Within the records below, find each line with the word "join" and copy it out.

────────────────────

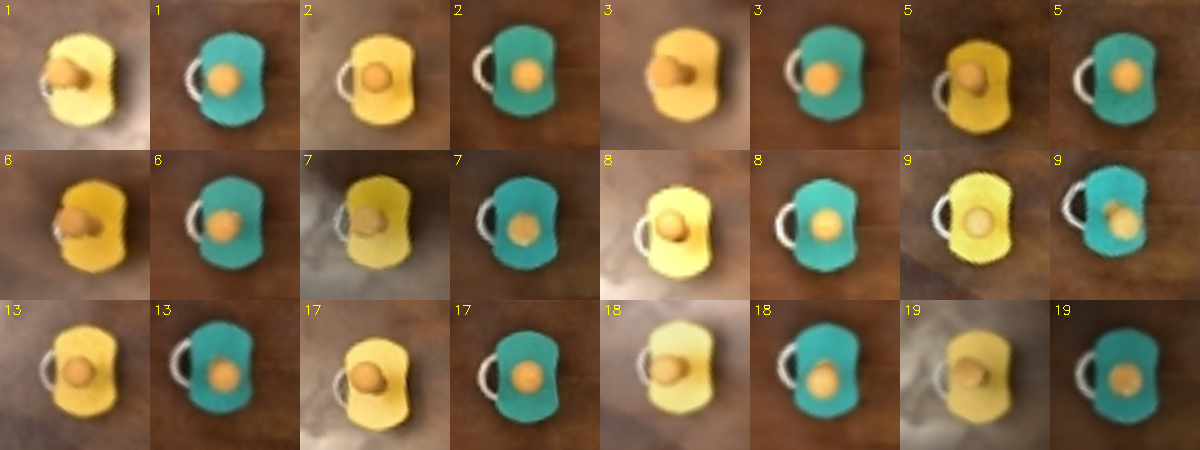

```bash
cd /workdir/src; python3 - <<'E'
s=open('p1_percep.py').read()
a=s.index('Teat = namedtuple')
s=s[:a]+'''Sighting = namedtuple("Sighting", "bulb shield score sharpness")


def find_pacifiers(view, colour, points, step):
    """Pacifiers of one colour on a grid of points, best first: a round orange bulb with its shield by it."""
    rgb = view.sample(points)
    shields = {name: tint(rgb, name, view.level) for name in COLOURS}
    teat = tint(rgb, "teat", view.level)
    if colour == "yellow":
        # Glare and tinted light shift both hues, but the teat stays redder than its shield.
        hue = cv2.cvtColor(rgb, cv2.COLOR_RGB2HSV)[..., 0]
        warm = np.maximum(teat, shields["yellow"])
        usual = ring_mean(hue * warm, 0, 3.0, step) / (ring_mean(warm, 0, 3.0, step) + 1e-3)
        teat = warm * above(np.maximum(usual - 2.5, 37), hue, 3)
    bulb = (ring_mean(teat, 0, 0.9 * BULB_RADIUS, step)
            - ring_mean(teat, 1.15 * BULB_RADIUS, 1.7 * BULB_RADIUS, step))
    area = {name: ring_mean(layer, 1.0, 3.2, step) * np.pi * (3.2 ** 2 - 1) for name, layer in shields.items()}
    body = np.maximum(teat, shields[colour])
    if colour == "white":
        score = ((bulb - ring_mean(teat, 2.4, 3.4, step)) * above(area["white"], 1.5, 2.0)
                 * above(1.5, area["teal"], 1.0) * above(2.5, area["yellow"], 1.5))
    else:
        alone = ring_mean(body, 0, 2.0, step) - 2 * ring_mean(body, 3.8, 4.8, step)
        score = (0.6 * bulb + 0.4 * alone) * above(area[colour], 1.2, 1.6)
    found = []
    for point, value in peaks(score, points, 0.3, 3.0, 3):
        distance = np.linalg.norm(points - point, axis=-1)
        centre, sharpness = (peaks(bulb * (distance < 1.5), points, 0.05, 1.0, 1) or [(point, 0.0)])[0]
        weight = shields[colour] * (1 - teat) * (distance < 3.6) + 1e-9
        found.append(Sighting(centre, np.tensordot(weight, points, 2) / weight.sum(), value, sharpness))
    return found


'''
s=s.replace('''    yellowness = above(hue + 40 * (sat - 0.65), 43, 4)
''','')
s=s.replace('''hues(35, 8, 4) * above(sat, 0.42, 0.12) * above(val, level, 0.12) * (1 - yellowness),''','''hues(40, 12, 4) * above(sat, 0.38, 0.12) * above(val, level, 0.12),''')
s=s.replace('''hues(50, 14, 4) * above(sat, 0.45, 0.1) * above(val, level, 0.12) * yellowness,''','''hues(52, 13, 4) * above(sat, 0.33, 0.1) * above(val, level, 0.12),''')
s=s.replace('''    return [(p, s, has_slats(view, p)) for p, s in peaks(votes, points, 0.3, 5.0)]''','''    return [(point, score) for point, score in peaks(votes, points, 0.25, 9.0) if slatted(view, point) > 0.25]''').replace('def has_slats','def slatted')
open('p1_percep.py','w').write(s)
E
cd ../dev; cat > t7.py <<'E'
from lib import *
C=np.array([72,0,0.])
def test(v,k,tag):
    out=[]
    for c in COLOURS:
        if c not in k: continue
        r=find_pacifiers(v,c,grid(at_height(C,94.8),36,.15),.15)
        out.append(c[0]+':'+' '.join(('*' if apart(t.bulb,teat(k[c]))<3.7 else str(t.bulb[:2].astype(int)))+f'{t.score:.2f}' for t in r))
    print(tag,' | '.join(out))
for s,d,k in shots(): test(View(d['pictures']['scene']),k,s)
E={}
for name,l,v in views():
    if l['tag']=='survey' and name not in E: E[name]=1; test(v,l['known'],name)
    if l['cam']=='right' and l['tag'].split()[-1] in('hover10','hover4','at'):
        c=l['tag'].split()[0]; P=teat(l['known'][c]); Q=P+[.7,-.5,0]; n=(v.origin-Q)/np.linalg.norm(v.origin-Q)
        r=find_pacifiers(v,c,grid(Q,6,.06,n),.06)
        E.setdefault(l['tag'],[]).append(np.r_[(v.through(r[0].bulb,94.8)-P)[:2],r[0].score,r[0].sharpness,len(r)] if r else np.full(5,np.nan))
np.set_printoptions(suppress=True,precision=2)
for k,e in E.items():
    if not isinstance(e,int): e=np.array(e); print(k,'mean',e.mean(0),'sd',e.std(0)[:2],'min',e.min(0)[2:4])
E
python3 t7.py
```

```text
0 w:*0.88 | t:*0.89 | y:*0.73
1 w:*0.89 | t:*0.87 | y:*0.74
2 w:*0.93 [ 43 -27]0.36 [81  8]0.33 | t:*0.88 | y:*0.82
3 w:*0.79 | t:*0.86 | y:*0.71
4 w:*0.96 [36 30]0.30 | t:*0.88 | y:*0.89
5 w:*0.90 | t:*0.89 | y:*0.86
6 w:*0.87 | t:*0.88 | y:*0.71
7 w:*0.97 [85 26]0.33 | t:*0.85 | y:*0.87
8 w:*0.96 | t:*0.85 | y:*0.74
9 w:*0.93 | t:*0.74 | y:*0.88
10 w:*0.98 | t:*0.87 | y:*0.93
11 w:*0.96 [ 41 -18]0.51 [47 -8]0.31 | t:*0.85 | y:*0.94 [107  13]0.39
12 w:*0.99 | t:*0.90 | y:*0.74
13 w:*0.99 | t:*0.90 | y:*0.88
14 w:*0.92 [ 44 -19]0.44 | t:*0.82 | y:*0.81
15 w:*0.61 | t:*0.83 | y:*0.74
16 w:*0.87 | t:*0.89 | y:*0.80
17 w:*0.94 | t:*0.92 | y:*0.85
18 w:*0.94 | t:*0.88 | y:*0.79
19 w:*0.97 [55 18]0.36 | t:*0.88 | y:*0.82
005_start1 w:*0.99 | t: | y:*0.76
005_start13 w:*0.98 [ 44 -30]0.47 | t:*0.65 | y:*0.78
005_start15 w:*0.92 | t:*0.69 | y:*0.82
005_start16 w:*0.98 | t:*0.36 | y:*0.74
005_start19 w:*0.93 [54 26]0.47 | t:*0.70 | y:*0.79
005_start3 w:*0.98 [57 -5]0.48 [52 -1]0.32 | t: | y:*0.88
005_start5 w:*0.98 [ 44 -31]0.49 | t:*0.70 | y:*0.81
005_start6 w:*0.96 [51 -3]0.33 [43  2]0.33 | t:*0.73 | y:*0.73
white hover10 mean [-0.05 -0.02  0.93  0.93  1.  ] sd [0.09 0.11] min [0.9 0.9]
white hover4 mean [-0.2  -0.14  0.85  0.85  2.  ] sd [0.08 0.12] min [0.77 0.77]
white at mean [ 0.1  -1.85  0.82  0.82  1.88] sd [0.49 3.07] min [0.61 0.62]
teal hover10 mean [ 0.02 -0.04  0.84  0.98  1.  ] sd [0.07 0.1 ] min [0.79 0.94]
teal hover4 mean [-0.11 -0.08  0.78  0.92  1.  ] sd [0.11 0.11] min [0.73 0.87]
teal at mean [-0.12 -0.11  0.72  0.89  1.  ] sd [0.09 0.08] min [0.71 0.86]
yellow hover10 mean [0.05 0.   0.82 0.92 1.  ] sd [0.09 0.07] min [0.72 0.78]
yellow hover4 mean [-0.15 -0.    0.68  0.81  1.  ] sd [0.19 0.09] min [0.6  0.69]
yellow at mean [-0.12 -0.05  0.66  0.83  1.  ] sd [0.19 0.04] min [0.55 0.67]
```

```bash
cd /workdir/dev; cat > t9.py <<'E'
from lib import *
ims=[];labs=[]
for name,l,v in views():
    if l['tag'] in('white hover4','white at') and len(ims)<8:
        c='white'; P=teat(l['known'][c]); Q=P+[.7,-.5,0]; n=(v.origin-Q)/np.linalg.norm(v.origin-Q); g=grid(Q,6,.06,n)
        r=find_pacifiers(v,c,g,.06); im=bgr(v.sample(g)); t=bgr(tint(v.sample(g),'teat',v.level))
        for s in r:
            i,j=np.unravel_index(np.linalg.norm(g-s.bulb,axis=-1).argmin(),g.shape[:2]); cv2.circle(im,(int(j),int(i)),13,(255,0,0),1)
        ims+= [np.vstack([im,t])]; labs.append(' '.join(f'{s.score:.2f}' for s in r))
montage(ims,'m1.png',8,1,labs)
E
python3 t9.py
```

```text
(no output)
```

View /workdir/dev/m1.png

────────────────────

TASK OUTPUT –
        out.append(c[0]+':'+' '.join(('*' if apart(t.bulb,teat(k[c]))<3.7 else str(t.bulb[:2].astype(int)))+f'{t.score:.2f}' for t in r))
    print(tag,' | '.join(out))
        ims+= [np.vstack([im,t])]; labs.append(' '.join(f'{s.score:.2f}' for s in r))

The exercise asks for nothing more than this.